Dampak pelarangan ekspor CPO terhadap emiten di sektor minyak sawit juga akan memicu oversupply CPO dan minyak goreng di dalam negeri. Hal ini dikarenakan konsumsi minyak sawit dalam negeri hanya setara 35% dari gabungan konsumsi domestik dan ekspor, sedangkan jumlah minyak sawit Indonesia yang diekspor mencapai 65%.[9]

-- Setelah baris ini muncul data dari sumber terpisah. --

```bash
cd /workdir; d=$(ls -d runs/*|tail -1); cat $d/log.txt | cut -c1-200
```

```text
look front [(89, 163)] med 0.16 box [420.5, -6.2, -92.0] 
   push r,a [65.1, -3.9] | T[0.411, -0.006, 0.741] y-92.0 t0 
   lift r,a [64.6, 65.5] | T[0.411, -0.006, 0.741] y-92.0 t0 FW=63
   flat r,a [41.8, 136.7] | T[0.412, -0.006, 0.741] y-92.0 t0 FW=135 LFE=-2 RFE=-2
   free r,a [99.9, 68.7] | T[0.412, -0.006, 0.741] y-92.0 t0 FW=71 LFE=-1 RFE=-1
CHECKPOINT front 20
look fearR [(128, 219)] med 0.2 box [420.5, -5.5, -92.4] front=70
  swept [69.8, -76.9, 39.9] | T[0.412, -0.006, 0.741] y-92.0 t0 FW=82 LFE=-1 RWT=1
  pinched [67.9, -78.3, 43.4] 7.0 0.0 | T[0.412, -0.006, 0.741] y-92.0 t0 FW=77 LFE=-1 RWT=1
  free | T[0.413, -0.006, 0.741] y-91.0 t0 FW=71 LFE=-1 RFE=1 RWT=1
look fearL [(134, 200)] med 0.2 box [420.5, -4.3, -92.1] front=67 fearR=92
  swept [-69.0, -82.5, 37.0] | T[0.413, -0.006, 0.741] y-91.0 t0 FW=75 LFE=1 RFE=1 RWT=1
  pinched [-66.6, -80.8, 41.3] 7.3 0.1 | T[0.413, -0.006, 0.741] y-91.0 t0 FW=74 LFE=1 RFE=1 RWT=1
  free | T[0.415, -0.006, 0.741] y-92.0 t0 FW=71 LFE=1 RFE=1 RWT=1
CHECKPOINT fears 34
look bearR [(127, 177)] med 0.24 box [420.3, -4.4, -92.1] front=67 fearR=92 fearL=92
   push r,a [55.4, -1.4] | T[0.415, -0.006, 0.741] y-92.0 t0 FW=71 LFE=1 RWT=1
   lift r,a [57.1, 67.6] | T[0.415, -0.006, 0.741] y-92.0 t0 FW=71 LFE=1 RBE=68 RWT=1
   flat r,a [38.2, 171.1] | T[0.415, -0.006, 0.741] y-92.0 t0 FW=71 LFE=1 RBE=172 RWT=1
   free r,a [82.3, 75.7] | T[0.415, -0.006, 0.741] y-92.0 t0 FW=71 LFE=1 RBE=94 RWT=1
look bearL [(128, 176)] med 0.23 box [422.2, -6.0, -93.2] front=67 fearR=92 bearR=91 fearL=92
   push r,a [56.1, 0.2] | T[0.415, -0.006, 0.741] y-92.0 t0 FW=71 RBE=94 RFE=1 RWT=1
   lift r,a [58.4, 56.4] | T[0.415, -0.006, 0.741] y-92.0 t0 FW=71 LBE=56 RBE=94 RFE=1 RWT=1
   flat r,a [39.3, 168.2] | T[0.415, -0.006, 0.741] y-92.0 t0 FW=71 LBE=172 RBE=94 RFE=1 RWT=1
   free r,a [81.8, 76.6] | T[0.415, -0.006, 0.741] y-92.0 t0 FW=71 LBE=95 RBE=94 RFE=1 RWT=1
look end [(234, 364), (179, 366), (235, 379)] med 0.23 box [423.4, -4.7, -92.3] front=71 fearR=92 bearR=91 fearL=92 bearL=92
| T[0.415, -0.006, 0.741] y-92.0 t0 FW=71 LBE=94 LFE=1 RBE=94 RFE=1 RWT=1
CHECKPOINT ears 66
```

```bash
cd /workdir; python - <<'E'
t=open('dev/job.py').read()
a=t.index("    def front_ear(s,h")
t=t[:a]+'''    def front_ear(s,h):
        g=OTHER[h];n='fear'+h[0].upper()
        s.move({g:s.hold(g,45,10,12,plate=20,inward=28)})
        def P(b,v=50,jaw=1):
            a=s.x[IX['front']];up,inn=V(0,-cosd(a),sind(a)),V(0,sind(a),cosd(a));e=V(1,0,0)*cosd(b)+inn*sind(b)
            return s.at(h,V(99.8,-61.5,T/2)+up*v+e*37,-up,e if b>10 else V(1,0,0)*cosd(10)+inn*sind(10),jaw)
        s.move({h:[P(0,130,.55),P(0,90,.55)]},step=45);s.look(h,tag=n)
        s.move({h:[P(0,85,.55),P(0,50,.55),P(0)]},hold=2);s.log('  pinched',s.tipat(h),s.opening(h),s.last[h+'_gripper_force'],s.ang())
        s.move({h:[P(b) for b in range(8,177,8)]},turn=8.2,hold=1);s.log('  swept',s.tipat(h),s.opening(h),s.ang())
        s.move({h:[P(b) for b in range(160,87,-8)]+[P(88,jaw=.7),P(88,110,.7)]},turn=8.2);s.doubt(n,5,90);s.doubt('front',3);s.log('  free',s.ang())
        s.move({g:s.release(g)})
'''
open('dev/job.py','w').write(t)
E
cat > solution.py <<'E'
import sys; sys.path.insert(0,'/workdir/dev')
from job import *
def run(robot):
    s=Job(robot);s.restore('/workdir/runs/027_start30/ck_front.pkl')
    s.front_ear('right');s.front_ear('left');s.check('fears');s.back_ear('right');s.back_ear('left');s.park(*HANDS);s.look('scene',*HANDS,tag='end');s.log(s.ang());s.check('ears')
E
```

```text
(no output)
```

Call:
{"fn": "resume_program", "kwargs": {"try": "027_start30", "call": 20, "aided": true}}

Selain berpotensi memicu terjadinya oversupply, larangan ekspor minyak sawit atau CPO juga dapat mempengaruhi hal-hal yang merupakan bagian dari pelaksanaan aktivitas ekspor tersebut, seperti bentuk-bentuk dari kerjasama antar pihak yang terjalin terkait aktivitas ekspor dan distributor, sebut saja salah satunya perjanjian kontrak dengan pihak lain yang telah terjalin sebelumnya berkenaan dengan aktivitas ekspor dan bisnis minyak sawit tersebut. Dengan adanya larangan ekspor pada sektor tertentu, dalam hal ini minyak sawit, dapat menyebabkan berakhirnya kerjasama eksportir dengan pihak terkait lainnya secara force majeure atau tidak sesuai dengan klausul dalam kontrak yang telah disepakati sebelumnya.  Force majeure sendiri terdapat dalam Pasal 1245 KUH Perdata, sebagai berikut :

“Pasal 1245 KUH Perdata

Tidaklah biaya rugi dan bunga, harus digantinya, apabila lantaran suatu kejadian tak disengaja si berutang berhalangan memberikan atau berbuat sesuatu yang diwajibkan, atau lantaran hal-hal yang sama telah melakukan perbuatan yang terlarang.”[10]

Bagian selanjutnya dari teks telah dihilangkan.